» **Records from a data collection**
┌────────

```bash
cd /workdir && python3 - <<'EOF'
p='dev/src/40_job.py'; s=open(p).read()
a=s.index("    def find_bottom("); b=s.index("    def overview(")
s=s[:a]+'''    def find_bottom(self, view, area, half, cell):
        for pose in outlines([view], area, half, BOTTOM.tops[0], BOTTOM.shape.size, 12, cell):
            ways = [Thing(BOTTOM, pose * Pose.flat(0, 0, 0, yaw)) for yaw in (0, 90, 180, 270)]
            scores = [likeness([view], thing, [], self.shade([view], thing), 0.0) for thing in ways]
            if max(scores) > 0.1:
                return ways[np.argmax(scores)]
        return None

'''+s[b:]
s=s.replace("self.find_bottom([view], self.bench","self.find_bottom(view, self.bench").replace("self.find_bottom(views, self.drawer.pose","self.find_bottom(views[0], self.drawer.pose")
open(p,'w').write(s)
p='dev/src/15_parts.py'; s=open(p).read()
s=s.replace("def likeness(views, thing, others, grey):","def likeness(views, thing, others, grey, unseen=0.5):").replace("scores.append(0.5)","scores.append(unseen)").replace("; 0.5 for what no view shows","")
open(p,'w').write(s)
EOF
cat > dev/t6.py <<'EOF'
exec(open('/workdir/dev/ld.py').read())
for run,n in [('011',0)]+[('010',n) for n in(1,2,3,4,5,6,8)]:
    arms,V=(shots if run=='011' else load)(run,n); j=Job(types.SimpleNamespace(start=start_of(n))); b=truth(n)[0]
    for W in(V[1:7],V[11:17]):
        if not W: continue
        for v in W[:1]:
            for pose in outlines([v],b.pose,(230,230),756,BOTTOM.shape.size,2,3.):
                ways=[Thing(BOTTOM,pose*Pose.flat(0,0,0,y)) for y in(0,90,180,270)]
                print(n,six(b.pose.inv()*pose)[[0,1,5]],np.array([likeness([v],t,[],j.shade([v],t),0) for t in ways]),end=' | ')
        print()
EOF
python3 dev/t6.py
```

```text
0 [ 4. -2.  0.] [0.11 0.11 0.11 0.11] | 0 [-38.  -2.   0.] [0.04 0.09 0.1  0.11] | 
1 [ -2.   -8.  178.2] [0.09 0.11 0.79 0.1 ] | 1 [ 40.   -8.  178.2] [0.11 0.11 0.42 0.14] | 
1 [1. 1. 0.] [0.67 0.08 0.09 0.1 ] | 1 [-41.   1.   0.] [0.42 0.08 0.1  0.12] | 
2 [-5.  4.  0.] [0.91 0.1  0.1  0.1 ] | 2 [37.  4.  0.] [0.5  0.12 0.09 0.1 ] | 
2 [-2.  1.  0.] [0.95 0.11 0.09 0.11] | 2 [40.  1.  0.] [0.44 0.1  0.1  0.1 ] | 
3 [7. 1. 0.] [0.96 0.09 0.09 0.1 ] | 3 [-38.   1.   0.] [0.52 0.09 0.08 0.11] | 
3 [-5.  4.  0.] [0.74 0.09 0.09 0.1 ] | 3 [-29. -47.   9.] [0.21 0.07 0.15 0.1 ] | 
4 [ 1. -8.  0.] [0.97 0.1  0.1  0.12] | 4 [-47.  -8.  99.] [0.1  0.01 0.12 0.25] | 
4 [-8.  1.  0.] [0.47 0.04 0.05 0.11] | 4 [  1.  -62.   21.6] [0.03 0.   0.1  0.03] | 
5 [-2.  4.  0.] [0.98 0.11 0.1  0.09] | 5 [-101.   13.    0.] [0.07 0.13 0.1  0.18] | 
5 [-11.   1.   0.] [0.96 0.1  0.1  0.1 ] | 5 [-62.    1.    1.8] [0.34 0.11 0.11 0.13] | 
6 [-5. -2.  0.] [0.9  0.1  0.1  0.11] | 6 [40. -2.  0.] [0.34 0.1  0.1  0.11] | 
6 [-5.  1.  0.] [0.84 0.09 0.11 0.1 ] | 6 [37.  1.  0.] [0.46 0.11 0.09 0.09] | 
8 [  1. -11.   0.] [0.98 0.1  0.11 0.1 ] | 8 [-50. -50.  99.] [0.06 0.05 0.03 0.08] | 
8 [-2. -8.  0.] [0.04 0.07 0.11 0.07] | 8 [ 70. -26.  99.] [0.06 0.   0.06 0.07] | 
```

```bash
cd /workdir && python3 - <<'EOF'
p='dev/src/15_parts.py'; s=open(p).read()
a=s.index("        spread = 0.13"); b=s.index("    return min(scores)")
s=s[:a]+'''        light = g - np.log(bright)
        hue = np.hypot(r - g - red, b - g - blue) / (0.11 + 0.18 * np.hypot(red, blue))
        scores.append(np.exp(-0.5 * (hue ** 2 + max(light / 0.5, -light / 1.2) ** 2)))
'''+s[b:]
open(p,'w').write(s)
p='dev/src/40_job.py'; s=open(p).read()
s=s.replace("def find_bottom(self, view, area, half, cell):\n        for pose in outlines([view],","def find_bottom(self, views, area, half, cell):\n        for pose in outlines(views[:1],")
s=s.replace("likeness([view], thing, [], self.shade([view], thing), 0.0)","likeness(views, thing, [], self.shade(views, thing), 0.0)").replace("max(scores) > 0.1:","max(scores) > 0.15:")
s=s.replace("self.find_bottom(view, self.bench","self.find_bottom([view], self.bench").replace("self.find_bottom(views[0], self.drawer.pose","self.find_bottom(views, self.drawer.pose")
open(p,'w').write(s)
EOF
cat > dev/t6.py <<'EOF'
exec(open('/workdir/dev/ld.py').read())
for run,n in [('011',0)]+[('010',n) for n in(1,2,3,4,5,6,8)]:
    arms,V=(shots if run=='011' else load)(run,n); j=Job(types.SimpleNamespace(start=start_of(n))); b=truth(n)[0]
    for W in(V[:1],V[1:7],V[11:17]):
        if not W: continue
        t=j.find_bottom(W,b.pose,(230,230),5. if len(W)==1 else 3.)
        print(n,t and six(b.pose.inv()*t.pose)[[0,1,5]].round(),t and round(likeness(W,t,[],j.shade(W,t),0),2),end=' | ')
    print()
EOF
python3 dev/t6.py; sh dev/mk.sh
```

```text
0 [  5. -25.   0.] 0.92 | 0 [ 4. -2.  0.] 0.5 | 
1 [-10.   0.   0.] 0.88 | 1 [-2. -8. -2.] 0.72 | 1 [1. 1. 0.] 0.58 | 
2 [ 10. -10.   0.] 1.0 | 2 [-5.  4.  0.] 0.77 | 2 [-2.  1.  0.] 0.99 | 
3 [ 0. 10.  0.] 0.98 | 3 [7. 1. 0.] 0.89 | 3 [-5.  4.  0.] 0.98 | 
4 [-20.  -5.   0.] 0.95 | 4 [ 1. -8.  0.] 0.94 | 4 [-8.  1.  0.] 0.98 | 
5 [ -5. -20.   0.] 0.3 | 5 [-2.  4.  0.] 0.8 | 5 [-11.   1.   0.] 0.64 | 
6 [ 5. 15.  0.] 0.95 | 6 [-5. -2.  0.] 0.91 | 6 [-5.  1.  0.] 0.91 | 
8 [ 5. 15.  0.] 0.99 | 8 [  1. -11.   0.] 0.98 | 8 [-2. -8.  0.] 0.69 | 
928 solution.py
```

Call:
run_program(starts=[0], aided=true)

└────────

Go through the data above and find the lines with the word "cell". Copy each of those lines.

s=s[:a]+'''    def find_bottom(self, view, area, half, cell):
        for pose in outlines([view], area, half, BOTTOM.tops[0], BOTTOM.shape.size, 12, cell):
s=s.replace("def find_bottom(self, view, area, half, cell):\n        for pose in outlines([view],","def find_bottom(self, views, area, half, cell):\n        for pose in outlines(views[:1],")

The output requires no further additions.